A skillet-roasted trout as perfect as the one at the Irish Inn at Glen Echo (MacArthur Boulevard at Tulane Avenue, Glen Echo; 301-229-6600) should turn even non-Irish chefs green with envy, while the shortness of the pastry under the goat cheese and caramelized onion tart should make pastry chefs pale.

It's off to an inexplicably slow start, in a town where too many restaurants boast of the crab cakes but shouldn't, but Juniper (2401 M St. NW in the Fairmont Hotel; 202-457-5020) can be justifiably proud.

Just as the holiday season was holding heavy food over our heads, the subtly sensual duel of white miso and unctuous black cod, and the unabashedly rich but modestly portioned braised pork belly "confit" at Chez Mama-San (1039 33rd St. NW; 202-333-3888) arrived to rescue us from temptation (and indulge us, too).

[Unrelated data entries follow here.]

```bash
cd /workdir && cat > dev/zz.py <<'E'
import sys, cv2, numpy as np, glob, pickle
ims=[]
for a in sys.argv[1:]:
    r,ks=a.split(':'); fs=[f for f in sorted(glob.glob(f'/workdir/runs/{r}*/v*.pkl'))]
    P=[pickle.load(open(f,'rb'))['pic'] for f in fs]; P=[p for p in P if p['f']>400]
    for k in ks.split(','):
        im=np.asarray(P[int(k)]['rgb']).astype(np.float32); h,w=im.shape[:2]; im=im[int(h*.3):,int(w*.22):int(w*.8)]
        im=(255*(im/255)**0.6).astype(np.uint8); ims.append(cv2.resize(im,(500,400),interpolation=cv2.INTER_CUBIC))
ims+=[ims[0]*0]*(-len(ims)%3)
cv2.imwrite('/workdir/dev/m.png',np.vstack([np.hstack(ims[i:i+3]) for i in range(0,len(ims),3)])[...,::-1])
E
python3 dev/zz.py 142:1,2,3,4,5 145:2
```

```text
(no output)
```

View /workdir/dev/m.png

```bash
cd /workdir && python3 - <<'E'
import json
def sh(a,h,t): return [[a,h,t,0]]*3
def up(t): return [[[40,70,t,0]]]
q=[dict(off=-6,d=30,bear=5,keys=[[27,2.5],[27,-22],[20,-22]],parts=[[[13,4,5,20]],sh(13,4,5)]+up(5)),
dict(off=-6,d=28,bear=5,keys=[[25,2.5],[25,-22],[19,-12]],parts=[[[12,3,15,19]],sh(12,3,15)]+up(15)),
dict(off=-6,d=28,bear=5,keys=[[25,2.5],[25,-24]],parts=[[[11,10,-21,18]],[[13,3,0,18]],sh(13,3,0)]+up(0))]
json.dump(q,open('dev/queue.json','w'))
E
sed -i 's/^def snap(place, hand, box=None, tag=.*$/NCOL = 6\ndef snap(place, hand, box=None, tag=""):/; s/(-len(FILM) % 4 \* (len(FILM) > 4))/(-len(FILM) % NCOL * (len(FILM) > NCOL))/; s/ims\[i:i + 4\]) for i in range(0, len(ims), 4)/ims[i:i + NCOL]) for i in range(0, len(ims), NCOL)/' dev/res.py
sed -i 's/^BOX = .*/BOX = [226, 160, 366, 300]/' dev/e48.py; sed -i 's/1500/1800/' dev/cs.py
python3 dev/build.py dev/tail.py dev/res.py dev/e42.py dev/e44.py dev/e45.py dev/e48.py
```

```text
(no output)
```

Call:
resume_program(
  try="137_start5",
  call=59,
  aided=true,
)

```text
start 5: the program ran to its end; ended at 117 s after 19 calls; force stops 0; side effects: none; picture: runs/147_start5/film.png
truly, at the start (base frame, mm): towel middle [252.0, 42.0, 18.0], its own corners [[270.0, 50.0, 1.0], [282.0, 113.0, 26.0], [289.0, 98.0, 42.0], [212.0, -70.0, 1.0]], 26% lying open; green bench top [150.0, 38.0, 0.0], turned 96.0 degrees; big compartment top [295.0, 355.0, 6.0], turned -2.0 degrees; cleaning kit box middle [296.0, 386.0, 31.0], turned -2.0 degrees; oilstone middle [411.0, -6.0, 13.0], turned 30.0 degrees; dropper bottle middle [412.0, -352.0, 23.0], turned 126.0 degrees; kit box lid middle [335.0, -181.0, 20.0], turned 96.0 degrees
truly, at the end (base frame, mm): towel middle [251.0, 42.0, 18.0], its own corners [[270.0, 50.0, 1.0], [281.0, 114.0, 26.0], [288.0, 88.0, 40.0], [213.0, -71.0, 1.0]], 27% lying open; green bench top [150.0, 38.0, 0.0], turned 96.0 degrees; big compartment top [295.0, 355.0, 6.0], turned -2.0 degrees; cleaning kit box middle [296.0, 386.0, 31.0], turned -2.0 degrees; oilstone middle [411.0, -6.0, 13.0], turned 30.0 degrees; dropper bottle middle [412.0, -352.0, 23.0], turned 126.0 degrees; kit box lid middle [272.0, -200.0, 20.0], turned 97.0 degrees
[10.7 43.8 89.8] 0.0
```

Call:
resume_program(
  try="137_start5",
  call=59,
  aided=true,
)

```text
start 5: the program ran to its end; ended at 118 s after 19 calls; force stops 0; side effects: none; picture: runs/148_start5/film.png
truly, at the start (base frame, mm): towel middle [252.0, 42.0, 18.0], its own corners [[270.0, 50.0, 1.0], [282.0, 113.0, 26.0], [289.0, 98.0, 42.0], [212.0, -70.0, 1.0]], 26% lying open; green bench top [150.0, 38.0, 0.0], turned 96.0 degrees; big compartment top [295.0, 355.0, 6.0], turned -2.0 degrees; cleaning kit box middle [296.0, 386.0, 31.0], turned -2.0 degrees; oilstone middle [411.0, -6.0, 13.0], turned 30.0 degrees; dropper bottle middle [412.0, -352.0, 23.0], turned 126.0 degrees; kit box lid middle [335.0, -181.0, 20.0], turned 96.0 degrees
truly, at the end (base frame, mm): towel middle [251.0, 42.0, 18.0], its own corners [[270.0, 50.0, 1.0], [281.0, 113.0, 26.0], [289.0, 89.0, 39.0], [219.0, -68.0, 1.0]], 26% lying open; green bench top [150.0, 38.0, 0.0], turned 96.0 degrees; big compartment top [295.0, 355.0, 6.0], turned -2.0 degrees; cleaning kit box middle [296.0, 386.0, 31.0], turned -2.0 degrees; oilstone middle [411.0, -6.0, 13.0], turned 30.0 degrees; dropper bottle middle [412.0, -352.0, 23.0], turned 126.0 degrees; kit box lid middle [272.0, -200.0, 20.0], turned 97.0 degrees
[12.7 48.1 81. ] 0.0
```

And there were a few mini-hits: the fried okra (appropriately) at Okra's Louisiana Bistro (9110 Center St., Manassas; 703-330-2729); the maramar , a slightly sweet puree of roasted red peppers, walnuts and pomegranate juice at Pasha Cafe (3911 N. Lee Hwy., Arlington; 703-528-1111); the prime marinated steak salad at Chloe (2473 18th St. NW upstairs; 202-265-6592); and fried catfish at the French Quarter Cafe (19847 Century Blvd. in Germantown Town Center; 301-515-7693).